Digital Dual-Loop Interleaving Control Algorithm for Asymmetric Multiphase Buck Converter With Ultrafast Load Transient

In this article, a novel digital dual-loop interleaving control algorithm is proposed for an asymmetric multiphase buck converter to further enhance the transient response under the large load step and ultrafast slew rate. The proposed dual loop consists of a novel nonlinear average current loop and a digital integration constant ON-time (DICOT) controlled voltage loop, which are interleaving connected. The normal phases with average current control aim to deliver the majority of power, while the auxiliary phases with DICOT control are designed to regulate the output voltage and for the fast transient response.
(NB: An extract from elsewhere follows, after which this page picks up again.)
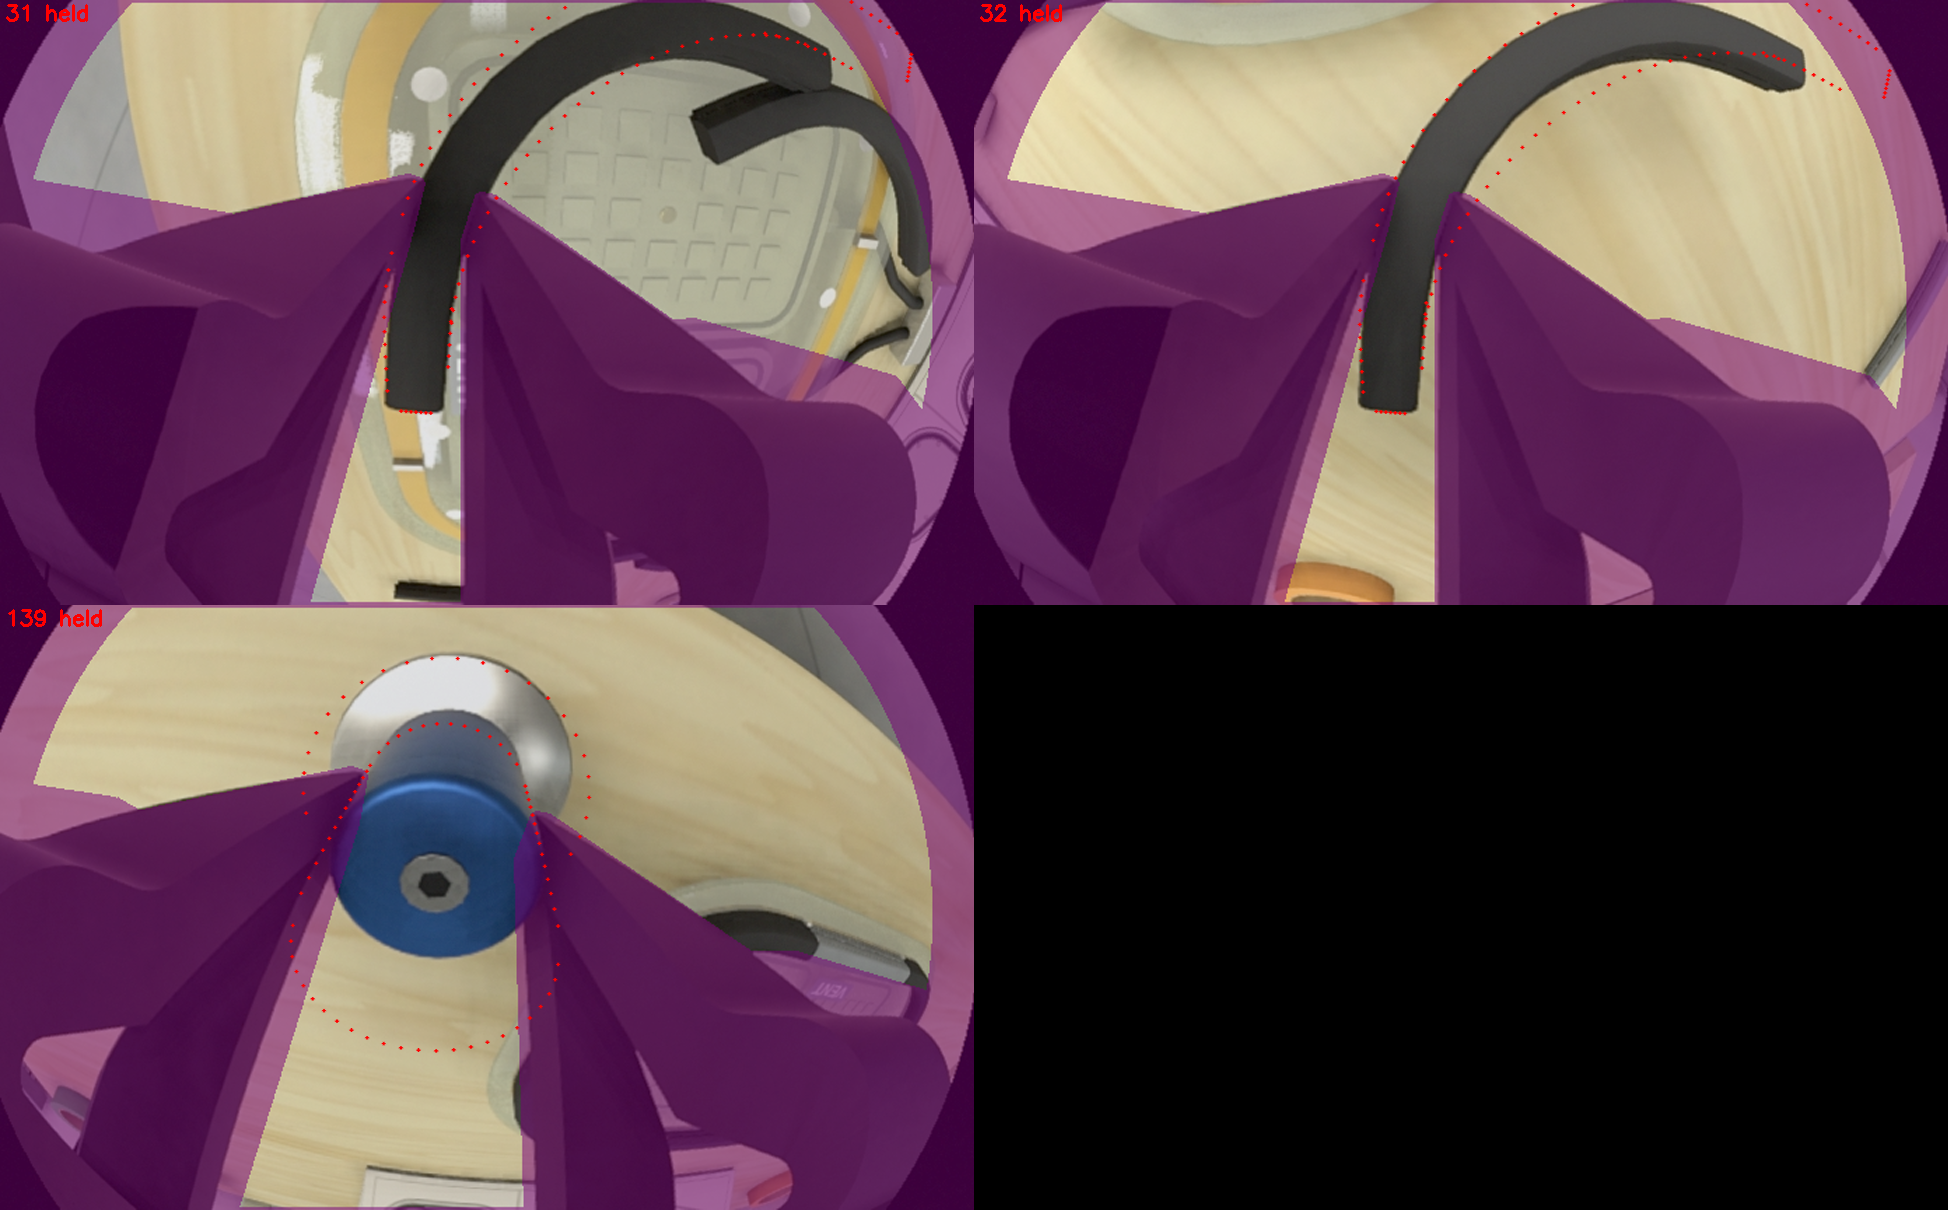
With the interleaving control approach, the average inductor current of auxiliary phases remains unchanged in a steady state under different load conditions and that of normal phases follows the load current level. Compared to existing researches, the proposed digital dual-loop interleaving control has robust operation in auxiliary phases and flexibility control of normal and auxiliary phases, as well as the simple hardware implementation. The proposed algorithm is constructed in field-programmable gate array and is applied on the eight phases asymmetric buck system, the maximum load step of 250 A with the current slew rate of 1200 A/mu s is tested, the undershoot and overshoot are 30 and 41 mV respectively, and the recovery times are around 20 mu s.